Kommentar Streit in der AfD: Vor der Entscheidung
Machthunger und Stillosigkeit: Die Afd zerlegt sich über ihren eigenen Mangel an den viel beschworenen bürgerlichen Tugenden.
S o schnell kann es gehen. Noch im vergangenen Herbst flog die AfD von Wahlerfolg zu Wahlerfolg, schon sah sich die rechtskonservative Partei 2017 im Bundestag. Die raschen Erfolge lenkten ab: von den unbestimmten politischen Positionen der AfD, den unterschiedlichen Vorstellungen von politischen Stil innerhalb der Partei, von den schwierigen Persönlichkeiten des Führungspersonals. Daran sind schon viele Parteien rechts von der Union gescheitert: zuletzt die Schill-Partei, der Bund Freier Bürger, die „Freiheit“.
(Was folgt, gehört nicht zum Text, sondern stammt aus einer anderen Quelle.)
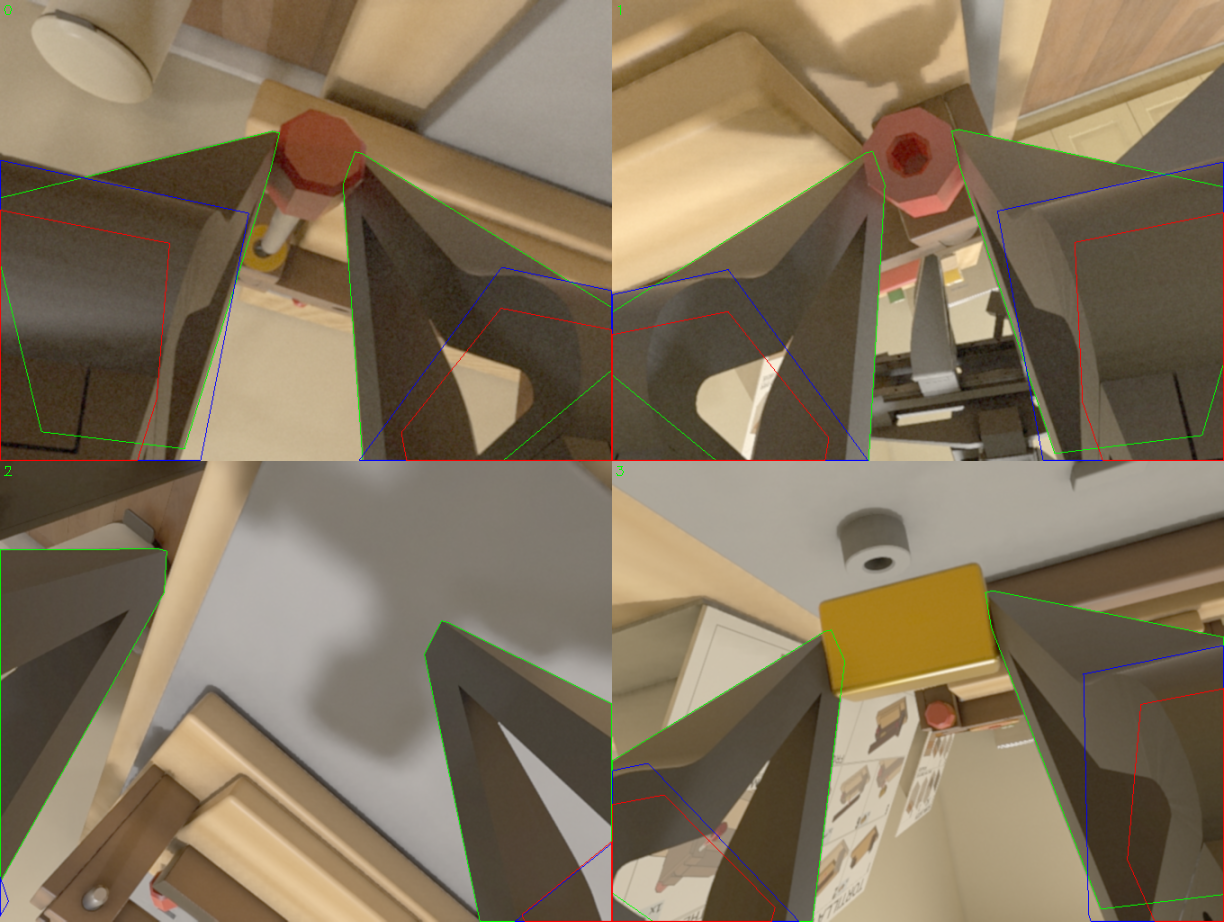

Wie rechtspopulistisch darf’s denn sein? Diese Kernfrage hat die AfD bislang nicht beantwortet, zumindest nicht einheitlich. Das hat eine Zeit lang gerade zu ihren Erfolgen beigetragen – jeder Wähler konnte das in der AfD sehen, wonach ihm war: Je nachdem, ob er den Fokus auf einen Wirtschaftsliberalen wie Parteichef Lucke legte oder einen Nationalkonservativen wie seinen Vize Gauland. Dessen Flügel setzt zunehmend auf Pegida, Flüchtlingshetze, Islamkritik und spielt mit der Grenze nach ganz rechts. Zuletzt äußerte Thüringens Landeschef Höcke gar Verständnis für manches NPD-Mitglied. Das geht Lucke und seinem Flügel zu weit.
Der hofft, er könne mit der Drohung, auszusteigen, das Ruder noch einmal rumreißen: Denn viele in der Partei denken weiterhin, dass es ohne Lucke nicht geht. Dass der Parteichef aber kurz vor dem Bundesparteitag zur Entscheidungsschlacht bläst, hat nicht nur mit politischen Inhalten zu tun.
Auf Feldern wie der Familienpolitik oder der inneren Sicherheit sind sich Lucke und seine schärfste Konkurrentin Frauke Petry nah: Sie sind beide erzkonservativ. Es geht um Stil und Machthunger, um die Unfähigkeit, miteinander zu reden: Es wäre nicht das erste Mal, dass eine sich bürgerlich gerierende Partei am Mangel bürgerlicher Tugenden scheitert.